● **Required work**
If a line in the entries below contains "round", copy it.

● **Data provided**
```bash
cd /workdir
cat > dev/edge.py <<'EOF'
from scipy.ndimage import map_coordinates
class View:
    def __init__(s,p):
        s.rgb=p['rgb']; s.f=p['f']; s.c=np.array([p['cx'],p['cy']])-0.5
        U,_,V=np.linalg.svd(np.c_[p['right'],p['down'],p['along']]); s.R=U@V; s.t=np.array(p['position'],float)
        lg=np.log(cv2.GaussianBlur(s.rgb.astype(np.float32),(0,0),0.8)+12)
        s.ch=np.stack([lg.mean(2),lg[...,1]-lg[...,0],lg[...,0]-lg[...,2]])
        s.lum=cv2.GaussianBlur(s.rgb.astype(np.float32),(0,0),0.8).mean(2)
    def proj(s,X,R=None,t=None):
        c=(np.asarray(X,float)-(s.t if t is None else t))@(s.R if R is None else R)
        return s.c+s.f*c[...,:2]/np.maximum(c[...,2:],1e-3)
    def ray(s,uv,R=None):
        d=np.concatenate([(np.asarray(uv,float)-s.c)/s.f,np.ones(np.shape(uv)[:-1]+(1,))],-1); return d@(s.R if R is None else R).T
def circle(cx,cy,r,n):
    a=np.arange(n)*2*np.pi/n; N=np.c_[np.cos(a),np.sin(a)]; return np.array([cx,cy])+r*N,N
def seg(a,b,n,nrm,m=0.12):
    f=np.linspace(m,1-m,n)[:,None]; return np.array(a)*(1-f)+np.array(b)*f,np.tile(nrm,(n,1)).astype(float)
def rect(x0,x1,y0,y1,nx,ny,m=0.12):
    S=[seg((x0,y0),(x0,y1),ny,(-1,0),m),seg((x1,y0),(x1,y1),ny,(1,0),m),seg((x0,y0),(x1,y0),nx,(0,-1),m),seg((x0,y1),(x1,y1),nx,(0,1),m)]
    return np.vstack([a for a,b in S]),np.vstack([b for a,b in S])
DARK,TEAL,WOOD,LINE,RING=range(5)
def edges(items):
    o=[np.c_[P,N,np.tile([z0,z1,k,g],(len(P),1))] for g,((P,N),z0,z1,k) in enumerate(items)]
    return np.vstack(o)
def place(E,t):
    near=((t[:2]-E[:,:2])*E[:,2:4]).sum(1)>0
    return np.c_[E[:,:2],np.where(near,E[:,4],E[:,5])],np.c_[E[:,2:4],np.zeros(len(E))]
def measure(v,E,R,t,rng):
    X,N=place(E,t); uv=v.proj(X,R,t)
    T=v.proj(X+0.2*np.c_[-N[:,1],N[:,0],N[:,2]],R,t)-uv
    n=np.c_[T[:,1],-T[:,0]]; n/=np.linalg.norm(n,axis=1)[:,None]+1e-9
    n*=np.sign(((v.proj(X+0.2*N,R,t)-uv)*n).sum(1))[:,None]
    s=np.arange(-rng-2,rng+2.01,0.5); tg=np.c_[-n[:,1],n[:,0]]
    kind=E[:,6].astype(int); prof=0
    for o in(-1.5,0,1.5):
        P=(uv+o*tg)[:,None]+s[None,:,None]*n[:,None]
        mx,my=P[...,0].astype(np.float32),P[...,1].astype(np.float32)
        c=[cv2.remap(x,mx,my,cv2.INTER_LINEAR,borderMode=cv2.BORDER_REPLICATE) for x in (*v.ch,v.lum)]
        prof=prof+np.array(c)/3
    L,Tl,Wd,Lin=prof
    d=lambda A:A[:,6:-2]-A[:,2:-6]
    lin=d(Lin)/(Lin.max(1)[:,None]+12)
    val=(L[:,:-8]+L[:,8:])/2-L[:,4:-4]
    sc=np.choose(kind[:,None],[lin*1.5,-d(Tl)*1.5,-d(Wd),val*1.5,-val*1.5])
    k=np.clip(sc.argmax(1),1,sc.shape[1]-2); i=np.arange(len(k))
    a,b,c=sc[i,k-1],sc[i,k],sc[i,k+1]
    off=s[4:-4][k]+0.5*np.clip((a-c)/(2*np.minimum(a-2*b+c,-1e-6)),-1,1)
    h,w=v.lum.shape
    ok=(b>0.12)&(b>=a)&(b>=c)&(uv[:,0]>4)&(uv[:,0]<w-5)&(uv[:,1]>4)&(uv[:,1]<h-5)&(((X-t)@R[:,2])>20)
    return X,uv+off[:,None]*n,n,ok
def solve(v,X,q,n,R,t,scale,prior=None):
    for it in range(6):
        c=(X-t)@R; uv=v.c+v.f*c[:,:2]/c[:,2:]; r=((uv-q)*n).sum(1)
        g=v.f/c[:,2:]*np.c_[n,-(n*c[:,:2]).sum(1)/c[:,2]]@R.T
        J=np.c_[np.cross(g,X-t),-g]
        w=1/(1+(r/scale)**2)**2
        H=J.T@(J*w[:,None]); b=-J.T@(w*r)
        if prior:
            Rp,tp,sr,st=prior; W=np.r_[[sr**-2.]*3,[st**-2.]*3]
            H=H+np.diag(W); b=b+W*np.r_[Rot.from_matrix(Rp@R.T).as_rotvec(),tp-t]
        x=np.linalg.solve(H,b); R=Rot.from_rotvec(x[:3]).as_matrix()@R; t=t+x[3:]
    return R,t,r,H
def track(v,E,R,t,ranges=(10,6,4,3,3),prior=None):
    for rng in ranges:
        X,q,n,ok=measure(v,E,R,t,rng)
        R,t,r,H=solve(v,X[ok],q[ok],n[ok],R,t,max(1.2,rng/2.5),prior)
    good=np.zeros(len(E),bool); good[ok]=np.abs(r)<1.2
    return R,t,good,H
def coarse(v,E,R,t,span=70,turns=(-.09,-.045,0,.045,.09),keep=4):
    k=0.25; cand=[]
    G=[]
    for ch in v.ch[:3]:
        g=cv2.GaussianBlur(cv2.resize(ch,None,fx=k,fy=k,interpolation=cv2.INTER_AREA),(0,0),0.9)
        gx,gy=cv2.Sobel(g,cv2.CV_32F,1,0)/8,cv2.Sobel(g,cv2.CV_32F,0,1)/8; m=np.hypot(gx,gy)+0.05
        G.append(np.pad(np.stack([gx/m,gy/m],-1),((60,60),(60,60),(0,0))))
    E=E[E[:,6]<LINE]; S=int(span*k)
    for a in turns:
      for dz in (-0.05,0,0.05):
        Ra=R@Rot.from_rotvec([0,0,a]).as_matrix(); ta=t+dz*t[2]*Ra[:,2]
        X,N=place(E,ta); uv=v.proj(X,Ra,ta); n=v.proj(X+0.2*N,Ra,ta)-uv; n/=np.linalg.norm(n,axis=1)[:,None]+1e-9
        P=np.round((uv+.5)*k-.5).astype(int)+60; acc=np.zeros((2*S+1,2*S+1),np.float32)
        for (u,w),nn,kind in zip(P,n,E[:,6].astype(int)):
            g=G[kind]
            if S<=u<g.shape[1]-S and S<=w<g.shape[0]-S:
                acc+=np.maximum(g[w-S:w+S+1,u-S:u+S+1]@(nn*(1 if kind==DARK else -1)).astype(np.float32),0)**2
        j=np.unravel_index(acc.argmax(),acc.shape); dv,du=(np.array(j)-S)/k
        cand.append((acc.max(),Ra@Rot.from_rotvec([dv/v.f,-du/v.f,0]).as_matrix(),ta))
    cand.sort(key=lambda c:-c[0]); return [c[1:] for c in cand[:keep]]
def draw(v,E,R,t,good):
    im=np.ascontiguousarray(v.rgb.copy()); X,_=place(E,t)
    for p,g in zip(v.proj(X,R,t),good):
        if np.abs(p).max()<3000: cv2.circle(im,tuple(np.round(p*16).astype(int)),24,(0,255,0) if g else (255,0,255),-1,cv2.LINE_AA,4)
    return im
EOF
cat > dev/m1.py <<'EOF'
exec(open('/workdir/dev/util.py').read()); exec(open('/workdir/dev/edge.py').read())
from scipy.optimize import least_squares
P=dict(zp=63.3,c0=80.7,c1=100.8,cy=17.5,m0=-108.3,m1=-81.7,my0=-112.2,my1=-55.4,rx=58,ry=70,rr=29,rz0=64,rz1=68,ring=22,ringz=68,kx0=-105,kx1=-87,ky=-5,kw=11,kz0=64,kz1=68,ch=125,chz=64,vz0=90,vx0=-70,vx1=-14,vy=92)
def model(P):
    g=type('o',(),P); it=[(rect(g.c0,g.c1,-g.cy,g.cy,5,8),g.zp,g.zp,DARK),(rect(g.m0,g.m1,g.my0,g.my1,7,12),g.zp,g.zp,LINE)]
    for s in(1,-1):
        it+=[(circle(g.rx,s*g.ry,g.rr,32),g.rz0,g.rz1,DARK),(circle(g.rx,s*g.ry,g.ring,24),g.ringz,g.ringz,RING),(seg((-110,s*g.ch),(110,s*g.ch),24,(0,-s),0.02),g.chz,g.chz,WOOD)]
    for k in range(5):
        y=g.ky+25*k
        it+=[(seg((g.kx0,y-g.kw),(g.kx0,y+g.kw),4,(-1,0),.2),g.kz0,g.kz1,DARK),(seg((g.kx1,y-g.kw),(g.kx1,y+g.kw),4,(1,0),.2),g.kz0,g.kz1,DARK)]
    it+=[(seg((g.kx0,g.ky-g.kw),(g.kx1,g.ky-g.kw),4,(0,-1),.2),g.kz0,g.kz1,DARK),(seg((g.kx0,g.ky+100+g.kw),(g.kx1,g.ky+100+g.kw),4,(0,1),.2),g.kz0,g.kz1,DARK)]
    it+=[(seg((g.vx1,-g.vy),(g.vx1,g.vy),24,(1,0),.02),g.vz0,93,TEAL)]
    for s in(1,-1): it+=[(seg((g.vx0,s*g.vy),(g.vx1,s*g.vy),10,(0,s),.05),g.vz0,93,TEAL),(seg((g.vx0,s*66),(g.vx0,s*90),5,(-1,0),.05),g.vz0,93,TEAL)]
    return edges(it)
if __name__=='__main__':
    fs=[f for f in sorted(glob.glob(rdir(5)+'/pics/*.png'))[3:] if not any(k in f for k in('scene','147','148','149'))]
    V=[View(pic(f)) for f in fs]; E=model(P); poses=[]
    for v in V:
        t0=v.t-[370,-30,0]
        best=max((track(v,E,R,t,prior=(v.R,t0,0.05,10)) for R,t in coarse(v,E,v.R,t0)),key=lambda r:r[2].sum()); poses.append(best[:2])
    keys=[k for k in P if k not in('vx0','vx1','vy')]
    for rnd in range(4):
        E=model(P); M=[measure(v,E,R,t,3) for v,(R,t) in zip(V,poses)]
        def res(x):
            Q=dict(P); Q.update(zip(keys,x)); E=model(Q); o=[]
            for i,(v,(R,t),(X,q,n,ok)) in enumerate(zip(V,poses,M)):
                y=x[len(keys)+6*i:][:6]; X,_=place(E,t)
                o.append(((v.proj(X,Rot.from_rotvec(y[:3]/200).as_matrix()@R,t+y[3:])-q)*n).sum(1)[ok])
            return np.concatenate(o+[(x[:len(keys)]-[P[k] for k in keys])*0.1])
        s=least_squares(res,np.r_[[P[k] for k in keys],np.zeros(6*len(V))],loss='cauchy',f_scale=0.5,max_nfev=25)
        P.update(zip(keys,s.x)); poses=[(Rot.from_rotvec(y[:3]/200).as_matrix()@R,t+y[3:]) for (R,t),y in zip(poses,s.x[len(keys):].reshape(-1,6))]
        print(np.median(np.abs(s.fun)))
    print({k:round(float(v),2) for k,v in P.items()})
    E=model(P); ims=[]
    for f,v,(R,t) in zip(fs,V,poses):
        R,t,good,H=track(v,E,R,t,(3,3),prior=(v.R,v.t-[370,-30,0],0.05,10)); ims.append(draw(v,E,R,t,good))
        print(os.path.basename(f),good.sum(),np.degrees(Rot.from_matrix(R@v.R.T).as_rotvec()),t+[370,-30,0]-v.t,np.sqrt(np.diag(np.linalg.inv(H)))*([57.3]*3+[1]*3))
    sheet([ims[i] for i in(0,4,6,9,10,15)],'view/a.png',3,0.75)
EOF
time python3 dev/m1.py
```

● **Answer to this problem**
        P=np.round((uv+.5)*k-.5).astype(int)+60; acc=np.zeros((2*S+1,2*S+1),np.float32)
        if np.abs(p).max()<3000: cv2.circle(im,tuple(np.round(p*16).astype(int)),24,(0,255,0) if g else (255,0,255),-1,cv2.LINE_AA,4)
    print({k:round(float(v),2) for k,v in P.items()})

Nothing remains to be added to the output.